4.1. Si è costituito il Comune, formulando eccezioni di rito e difese di merito.
4.2. Il 17 giugno 2024, l’appellante e l’appellato hanno depositato le rispettive memorie conclusionali.
4.3. Il 27 giugno 2024, la società ha replicato allo scritto difensivo comunale.
5. All’udienza del 18 luglio 2024, la causa è stata trattenuta in decisione.
6. In limine litis, in applicazione del criterio della ragione più liquida, il Collegio ritiene che non sia necessario procedere alla disamina delle eccezioni pregiudiziali formulate dal Comune appellato, bensì che si possano esaminare direttamente i motivi di impugnazione, essendone palese la loro infondatezza (cfr. Cons. Stato, Ad. plen. n. 5 del 2015, § 5.3.).
7. Il Collegio evidenzia che l’appellante ha articolato due censure relative alla violazione dell’art. 10 bis legge n. 241/1990 relative sia al diniego di permesso di costruire in sanatoria sia all’ordinanza n. 54/2019 di rimozione dei rifiuti abbancati nel terrapieno.

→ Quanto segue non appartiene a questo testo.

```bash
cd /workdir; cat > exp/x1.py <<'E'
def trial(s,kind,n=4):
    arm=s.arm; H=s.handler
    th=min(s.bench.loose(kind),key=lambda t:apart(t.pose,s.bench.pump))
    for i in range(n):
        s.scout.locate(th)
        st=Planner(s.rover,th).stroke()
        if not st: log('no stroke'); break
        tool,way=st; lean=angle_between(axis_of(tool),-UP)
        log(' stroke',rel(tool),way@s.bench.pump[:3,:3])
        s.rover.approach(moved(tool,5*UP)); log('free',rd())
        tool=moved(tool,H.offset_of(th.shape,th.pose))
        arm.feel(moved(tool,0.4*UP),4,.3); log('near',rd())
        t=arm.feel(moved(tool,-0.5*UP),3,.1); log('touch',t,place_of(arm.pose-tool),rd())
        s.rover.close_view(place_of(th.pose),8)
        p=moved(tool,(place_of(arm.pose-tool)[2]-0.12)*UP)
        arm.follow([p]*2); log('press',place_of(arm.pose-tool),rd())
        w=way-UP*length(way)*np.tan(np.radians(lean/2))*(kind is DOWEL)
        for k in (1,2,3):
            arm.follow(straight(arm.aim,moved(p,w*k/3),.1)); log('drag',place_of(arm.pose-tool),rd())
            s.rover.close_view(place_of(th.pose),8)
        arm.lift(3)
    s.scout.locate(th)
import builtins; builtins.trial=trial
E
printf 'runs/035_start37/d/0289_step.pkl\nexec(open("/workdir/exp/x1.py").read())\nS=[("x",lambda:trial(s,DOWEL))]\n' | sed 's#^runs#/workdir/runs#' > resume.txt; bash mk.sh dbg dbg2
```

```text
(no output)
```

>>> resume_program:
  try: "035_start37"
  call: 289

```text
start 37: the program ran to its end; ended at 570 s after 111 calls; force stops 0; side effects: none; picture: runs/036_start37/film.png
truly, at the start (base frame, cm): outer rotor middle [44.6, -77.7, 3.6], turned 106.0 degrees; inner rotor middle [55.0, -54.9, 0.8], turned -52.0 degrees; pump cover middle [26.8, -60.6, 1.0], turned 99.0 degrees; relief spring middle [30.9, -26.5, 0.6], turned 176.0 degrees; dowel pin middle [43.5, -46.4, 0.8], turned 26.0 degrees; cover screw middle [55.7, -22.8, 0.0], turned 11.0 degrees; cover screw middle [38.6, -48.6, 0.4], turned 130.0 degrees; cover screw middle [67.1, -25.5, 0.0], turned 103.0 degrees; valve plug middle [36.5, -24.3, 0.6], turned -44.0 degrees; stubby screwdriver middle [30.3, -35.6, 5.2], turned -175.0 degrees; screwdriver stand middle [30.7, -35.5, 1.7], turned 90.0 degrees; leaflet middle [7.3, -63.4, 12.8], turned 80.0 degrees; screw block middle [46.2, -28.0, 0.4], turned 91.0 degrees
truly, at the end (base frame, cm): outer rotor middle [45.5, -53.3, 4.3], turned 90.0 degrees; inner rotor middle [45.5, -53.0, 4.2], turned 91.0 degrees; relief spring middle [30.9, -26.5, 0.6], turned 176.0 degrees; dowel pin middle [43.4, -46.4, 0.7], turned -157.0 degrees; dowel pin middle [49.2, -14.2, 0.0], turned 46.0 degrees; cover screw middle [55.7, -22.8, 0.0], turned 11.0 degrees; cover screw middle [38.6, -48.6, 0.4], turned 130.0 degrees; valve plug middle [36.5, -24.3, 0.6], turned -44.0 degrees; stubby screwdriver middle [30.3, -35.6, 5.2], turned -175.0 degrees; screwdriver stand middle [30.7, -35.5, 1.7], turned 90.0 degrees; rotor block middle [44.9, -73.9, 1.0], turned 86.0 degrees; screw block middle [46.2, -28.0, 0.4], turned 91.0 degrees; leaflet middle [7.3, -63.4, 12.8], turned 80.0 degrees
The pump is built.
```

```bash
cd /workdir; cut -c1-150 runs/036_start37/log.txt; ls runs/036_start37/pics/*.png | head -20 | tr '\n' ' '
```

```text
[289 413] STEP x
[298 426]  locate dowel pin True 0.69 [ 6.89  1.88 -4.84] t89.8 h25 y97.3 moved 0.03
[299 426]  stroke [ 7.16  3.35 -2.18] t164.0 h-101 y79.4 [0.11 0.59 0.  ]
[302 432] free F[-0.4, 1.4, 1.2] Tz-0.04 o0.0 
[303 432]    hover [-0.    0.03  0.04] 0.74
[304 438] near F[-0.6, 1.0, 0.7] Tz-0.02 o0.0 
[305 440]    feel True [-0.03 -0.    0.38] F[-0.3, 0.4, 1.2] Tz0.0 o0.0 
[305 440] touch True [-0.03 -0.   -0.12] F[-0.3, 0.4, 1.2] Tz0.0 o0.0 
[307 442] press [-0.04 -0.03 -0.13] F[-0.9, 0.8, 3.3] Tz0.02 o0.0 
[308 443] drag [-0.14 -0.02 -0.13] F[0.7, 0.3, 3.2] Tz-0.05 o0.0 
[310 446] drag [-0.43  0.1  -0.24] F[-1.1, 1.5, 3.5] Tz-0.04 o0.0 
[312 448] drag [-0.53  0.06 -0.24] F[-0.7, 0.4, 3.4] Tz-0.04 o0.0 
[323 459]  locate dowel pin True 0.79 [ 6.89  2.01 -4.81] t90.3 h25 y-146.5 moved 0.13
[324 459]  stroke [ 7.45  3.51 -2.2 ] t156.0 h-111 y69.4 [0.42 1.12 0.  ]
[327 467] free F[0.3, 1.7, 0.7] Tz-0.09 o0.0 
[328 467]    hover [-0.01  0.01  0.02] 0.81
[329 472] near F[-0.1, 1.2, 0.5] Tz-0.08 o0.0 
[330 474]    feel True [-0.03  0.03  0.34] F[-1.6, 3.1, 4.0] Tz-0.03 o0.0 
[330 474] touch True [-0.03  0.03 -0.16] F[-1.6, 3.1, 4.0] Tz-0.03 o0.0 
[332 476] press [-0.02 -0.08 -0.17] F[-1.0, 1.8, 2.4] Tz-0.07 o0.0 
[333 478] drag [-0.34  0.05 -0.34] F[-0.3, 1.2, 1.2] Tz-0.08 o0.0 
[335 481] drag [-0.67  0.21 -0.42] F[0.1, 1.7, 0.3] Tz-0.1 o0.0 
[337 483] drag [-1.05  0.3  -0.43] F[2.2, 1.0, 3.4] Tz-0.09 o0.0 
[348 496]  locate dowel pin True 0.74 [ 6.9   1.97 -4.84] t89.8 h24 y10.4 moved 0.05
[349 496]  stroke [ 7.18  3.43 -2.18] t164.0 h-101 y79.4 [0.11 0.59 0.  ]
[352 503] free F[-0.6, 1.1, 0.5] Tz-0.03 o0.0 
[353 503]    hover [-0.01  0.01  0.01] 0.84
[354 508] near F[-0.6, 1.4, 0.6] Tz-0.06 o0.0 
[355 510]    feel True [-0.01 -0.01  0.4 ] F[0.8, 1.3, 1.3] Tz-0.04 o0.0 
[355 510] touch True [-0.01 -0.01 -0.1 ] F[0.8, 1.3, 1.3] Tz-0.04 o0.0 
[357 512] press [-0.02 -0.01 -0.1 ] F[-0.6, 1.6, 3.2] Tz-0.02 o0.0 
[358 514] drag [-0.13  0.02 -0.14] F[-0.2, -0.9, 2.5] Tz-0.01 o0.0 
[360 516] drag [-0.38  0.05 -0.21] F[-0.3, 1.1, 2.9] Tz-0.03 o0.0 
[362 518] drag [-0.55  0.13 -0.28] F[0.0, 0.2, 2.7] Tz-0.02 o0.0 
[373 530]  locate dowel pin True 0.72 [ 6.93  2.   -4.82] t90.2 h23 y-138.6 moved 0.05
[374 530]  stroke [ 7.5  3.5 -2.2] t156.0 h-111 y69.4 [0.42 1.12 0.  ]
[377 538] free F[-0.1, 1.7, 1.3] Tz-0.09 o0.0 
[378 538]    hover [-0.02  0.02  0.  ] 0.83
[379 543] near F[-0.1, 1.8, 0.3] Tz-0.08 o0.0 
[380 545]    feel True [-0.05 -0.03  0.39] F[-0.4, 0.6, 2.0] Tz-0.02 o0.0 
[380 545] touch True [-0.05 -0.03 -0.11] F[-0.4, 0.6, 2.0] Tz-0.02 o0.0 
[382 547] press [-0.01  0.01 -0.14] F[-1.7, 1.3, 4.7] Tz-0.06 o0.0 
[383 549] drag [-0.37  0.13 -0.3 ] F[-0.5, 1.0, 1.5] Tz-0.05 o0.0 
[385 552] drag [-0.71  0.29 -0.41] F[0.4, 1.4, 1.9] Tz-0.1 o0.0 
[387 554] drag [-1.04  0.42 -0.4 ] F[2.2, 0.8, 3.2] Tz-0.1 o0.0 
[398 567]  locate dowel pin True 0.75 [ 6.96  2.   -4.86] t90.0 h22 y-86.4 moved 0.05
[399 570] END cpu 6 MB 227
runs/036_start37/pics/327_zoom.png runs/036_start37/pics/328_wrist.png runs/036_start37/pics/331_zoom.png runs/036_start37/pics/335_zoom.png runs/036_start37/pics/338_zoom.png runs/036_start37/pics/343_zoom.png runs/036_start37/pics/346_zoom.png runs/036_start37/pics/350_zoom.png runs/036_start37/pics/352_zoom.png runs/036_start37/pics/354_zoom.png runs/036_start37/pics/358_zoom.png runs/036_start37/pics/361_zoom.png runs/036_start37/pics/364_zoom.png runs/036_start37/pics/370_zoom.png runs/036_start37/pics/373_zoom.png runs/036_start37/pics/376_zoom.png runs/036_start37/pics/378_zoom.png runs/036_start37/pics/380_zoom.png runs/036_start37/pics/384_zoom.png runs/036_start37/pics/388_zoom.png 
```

Con ulteriori censure l’impresa ha dedotto la sussistenza di altri vizi di violazione di legge e di eccesso di potere dei predetti provvedimenti.
Il Collegio ritiene di procedere preliminarmente all’esame dei motivi fondati sulla violazione dell’art. 10 bis legge n. 241/1990, per poi esaminare congiuntamente le rimanenti doglianze tenuto conto della connessione logica che li avvince.
8. Con la prima censura di violazione dell’art. 10 bis legge n. 241/1990 (da pagina 6 a pagina 9), la società si duole del capo della sentenza che ha respinto il relativo motivo di impugnazione di primo grado articolato con riferimento al provvedimento di diniego al rilascio del permesso di costruire in sanatoria. Si evidenzia come alcuna risposta sia stata fornita dal Comune rispetto alle argomentazioni in fatto e in diritto articolate dalla parte privata.
8.1. La censura in esame è infondata.
8.2. Risulta priva di errori in diritto la motivazione del T.a.r., nella quale si è evidenziato che: “dall’esame del provvedimento impugnato si evince, infatti, che l’amministrazione procedente ha ritenuto, nonostante le controdeduzioni della ricorrente, che «i “terrapieni artificiali” eseguiti dall'uomo sono inquadrabili come “costruzione edilizia” ai sensi dell'art. 3 comma 1 lett. e) del D.p.r. n. 380/2001 e s.m.i., per la quale si ritiene necessario verificare le distanze previste dall'art. 23 e 24 delle N.t.a. del P.d.r. del P.g.t. vigente e dal Regolamento normativo del reticolo idrico minore». Poiché, quindi, il Comune ha esaminato le controdeduzioni della ricorrente, pur non condividendone le conclusioni, il motivo è infondato e deve essere respinto”.
Il motivo di appello in esame non chiarisce a quale deduzione di parte il Comune non avrebbe fornito risposta né dall’esame del documento n. 12, a cui fa espresso riferimento l’appellante e contenente la risposta dell’impresa al “preavviso di rigetto/richiesta di integrazione documentale” dell’ente locale, è possibile trarre particolari argomenti e deduzioni che sarebbero rimaste non esaminate dal Comune.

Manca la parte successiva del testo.